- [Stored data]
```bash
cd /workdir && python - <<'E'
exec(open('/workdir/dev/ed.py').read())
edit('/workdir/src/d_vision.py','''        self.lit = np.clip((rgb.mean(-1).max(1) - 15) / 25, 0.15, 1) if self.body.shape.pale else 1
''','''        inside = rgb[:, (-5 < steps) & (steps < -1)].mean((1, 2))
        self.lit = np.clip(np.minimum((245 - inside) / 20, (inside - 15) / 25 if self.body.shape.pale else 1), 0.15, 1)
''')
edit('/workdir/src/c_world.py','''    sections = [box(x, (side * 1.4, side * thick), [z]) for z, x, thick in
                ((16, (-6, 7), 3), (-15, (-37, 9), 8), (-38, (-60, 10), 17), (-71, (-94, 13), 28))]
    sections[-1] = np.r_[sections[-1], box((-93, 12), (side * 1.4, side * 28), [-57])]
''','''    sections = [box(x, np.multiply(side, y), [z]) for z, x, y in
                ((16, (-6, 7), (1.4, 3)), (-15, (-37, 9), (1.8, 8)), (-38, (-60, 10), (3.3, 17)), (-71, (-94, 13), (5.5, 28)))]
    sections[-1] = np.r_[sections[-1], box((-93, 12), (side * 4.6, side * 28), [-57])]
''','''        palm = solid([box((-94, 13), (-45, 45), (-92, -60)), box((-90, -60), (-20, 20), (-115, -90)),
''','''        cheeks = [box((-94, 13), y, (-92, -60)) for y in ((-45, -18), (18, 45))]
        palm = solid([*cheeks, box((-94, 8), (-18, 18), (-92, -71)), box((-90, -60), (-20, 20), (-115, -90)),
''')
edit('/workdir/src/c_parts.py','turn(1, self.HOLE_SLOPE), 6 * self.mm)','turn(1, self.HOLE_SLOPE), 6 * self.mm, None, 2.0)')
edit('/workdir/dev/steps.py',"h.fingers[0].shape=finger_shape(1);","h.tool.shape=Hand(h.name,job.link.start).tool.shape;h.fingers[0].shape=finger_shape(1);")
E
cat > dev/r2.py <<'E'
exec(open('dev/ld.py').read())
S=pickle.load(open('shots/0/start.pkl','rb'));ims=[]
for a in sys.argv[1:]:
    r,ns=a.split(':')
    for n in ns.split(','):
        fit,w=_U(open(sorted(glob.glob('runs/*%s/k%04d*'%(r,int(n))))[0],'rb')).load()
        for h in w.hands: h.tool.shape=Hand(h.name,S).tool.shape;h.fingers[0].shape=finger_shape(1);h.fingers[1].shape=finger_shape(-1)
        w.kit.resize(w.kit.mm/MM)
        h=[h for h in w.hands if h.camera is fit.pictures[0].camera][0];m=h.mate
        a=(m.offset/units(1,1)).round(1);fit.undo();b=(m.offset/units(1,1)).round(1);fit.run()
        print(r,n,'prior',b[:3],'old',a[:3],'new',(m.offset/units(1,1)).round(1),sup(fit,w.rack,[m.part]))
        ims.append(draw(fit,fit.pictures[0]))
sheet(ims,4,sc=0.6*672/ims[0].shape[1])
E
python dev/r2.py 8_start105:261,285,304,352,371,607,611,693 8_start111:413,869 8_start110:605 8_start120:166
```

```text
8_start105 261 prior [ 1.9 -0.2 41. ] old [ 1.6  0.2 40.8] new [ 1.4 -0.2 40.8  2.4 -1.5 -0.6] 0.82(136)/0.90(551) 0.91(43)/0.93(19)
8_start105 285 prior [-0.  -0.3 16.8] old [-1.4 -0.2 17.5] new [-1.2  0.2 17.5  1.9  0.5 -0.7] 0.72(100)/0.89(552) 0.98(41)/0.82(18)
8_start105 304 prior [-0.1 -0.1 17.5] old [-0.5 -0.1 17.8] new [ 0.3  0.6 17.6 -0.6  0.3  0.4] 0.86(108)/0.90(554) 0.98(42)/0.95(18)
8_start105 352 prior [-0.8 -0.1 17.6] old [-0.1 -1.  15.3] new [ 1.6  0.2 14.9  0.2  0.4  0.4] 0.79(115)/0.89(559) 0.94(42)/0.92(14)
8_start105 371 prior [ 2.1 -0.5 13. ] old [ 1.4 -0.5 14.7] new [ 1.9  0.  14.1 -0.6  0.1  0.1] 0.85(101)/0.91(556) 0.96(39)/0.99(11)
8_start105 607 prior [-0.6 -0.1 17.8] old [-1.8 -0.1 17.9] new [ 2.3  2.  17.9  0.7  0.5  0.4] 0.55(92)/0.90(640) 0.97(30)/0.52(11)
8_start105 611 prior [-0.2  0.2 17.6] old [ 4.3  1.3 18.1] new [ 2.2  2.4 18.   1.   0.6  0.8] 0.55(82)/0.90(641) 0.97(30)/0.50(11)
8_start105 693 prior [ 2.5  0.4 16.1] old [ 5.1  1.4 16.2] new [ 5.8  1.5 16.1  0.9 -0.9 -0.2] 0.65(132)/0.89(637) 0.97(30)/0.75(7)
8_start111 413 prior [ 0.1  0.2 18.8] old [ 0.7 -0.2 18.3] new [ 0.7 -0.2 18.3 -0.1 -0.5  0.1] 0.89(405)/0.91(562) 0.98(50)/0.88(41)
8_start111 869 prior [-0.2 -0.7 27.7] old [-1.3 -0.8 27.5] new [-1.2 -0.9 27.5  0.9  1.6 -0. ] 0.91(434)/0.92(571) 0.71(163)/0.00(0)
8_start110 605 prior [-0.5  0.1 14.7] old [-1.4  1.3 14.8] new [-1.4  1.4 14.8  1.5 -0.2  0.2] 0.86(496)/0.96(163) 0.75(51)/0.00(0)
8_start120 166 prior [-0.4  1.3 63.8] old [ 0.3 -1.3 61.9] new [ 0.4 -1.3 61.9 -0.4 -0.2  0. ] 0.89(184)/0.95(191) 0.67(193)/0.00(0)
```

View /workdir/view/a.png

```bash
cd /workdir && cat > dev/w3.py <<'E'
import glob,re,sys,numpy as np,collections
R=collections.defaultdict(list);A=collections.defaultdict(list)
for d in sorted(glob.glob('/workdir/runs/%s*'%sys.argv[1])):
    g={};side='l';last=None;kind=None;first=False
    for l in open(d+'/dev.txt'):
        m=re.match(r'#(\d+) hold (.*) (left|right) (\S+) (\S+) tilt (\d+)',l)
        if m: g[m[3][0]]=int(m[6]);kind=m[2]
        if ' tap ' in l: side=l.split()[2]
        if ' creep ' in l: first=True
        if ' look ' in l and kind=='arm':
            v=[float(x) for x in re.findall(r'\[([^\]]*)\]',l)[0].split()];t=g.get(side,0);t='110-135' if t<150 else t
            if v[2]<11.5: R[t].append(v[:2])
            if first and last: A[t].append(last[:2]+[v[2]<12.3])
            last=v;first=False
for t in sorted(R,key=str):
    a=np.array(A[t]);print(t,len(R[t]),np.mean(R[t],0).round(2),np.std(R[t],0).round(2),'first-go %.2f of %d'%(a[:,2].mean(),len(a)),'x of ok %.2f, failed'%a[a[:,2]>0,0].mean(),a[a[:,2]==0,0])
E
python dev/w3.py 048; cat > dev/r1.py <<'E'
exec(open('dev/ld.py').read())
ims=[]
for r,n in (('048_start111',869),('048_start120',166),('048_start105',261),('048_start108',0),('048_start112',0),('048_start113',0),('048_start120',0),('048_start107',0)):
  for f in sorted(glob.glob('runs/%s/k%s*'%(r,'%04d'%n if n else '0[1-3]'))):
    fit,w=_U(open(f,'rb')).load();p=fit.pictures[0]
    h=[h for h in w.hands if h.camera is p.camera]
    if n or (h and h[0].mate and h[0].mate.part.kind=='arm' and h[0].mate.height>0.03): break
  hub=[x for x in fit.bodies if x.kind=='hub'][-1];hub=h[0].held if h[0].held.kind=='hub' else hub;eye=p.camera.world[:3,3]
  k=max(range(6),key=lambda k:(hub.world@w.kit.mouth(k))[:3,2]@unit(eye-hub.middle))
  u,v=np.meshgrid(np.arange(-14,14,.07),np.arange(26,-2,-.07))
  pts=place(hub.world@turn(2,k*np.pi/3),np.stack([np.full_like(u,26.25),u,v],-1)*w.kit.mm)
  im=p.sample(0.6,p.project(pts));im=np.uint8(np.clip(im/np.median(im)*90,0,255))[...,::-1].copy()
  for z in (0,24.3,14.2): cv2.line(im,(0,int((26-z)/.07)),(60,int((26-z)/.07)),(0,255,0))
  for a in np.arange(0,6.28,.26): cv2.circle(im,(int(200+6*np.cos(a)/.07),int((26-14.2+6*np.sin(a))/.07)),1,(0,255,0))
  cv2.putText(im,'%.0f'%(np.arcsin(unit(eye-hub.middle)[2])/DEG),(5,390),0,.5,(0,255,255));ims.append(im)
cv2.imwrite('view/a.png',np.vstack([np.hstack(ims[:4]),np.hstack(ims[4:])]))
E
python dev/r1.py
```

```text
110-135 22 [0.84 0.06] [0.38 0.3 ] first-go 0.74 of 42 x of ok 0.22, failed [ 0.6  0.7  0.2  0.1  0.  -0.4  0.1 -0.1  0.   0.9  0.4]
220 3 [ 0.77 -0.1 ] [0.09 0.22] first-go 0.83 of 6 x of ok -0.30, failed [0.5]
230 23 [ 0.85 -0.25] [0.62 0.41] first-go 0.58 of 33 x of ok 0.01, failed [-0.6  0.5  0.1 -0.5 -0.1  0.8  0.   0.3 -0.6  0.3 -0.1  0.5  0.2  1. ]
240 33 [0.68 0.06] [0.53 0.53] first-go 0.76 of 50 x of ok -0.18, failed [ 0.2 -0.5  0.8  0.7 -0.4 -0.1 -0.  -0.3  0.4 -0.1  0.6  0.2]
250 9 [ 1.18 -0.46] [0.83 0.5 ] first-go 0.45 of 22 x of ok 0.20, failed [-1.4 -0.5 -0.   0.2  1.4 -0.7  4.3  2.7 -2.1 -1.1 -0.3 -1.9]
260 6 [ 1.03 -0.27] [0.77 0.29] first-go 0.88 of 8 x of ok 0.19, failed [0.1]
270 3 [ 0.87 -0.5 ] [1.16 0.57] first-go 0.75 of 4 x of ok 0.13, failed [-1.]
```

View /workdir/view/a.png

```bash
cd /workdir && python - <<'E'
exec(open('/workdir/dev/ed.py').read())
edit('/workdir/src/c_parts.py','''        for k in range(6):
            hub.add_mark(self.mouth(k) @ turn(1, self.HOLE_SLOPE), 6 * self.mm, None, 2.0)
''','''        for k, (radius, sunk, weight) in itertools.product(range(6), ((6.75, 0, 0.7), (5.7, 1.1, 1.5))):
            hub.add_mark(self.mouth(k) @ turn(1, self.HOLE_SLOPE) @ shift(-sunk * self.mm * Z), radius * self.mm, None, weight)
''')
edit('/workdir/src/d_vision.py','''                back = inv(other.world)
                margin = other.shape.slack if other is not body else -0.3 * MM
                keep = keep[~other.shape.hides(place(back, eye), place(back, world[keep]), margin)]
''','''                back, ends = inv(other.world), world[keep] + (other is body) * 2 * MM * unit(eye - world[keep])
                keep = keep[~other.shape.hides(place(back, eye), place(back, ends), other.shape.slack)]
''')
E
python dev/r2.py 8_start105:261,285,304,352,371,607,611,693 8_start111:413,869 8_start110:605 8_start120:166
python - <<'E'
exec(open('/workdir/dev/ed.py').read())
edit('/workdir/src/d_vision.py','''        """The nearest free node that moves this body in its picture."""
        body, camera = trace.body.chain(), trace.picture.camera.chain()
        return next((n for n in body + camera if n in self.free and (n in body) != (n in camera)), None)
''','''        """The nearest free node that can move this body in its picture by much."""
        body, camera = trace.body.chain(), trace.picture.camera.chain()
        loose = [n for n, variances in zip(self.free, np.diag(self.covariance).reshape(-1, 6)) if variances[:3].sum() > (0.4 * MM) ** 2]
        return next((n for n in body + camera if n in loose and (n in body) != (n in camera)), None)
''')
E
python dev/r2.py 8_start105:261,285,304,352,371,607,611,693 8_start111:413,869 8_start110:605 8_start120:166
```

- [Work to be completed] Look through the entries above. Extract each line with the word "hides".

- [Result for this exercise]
                keep = keep[~other.shape.hides(place(back, eye), place(back, world[keep]), margin)]
                keep = keep[~other.shape.hides(place(back, eye), place(back, ends), other.shape.slack)]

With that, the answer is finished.